Crítica de Teatro

La apariencia y el secreto

Miguel Guardiola y Paco Pozo, en una escena de 'Monogamia'.

Miguel Guardiola y Paco Pozo, en una escena de 'Monogamia'. / daniel pérez / teatro Echegaray

Rescatada del ciclo de lecturas Miradores de Escena con un montaje para Factoría Echegaray, Monogamia, la obra del autor chileno Marco Antonio de la Parra, presenta un registro de comedia ligera bajo el que yacen apuntes sobre la condición humana relativos a las relaciones personales. Dicho así, el invento evoca el sello de Woody Allen, y algo de esto hay; también, ya puestos, se respira cierto aroma a Bergman, pero demostrando de paso que se puede meter mano al asunto del matrimonio sin necesidad de ponernos tan serios. Precisamente, Monogamia revela uno de sus mayores logros en su adscripción a cierto teatro popular, muy del gusto de las cándidas mayorías medianoburguesas, sin renunciar a ciertas honduras de calado en su planteamiento. Es más, en Monogamia no pasa nada, o prácticamente nada; no hay tramas ni enredos, y cuando parece haberlos el respetable ya está bien curado en salud como para comprender que el particular ni va a ningún sitio ni tiene la menor importancia. La pieza presenta a dos hermanos reunidos en un extraño club social de categoría fantasmagórica donde el más joven confiesa al mayor que está enamorado de una mujer que no es la suya. A partir de aquí, De la Parra presta mucho más interés a una exposición nítida de las emociones que a complicaciones argumentales, y lo hace con acierto, por cuanto la persecución de esa definición, nada sencilla (¿Qué significa amar, dejar de amar, amar a una persona y / o a otra?), reviste ya suficiente intríngulis como para mantener la atención del respetable. De modo que asistimos a un espectáculo de supuestos trazos gruesos (la confesión de un adulterio, o de la intención de cometerlo) donde los diálogos conducen de manera sutil a un mundo de matices, en el que las verdades absolutas son improbables. Tal objeto escénico requiere enormes dosis de limpieza, y así lo ha entendido Nacho Albert, que dirige la función con la intervención justa, dejando a los elementos, sabiamente, que hablen por sí mismos. Seguramente, Monogamia viene a ser una obra sobre el lenguaje, o sobre los límites del mismo a la hora de poner nombres a los sentimientos; un territorio en el que la desnudez formal es la mejor indumentaria posible.

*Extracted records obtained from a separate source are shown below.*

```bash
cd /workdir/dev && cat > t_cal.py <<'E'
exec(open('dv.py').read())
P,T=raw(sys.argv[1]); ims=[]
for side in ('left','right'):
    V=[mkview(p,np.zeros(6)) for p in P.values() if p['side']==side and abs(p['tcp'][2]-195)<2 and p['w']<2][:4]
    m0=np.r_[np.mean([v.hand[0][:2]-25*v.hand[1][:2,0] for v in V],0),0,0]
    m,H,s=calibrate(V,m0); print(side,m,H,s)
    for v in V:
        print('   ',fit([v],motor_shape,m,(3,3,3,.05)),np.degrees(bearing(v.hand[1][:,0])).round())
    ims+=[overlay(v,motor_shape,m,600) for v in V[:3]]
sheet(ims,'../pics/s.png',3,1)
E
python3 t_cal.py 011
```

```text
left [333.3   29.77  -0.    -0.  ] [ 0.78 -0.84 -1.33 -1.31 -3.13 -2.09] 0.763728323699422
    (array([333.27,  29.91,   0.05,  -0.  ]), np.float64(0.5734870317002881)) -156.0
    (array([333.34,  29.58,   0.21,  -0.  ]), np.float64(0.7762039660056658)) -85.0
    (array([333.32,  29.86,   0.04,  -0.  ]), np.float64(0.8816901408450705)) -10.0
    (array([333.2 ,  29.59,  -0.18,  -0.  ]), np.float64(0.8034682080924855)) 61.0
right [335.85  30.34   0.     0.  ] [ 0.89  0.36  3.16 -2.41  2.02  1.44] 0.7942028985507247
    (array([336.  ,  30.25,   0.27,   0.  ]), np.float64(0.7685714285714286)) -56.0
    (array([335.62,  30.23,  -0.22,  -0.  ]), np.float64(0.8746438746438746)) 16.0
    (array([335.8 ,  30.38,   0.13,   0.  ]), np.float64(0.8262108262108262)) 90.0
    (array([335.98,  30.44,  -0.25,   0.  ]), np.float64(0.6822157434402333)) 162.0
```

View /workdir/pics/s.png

La delimitación del club social, donde los personajes confluyen lo mismo sintiéndose observados por otros clientes o en la más absoluta intimidad, funciona como trasunto de estos mismos protagonistas respecto al difícil equilibrio entre las apariencias debidas y las inquietudes interiores (que a su vez parecen ansiar tanto la manifestación pública como el más recóndito secreto; no olvidemos que De la Parra es psiquiatra además de escritor); pero también como evocación del mismo teatro, donde no siempre la presencia de un público implica necesariamente que alguien está mirando. Los ochenta minutos de función, bien conducidos en un caudal ágil, descansan sobre los hombros del dúo interpretativo: Miguel Guardiola imprime una veracidad feroz a su personaje en una composición soberbia, crecida en los silencios, conmovedora en los gestos de piedad y complicidad y certera en los asomos de golferío. Paco Pozo asume un reto más difícil y aborda una composición excesivamente abandonada a los tics, lo que invita a interpretar su credibilidad más en función de la posición social que transpira que de la tormenta sentimental que presuntamente le azota. En general, a pesar de la fluidez y de los muchos aciertos, a esta Monogamia le falta más intención, más consistencia y un pelín de mala leche, que no tienen por qué ir en contra de los matices. Lo que no impide, en absoluto, su encarecida recomendación.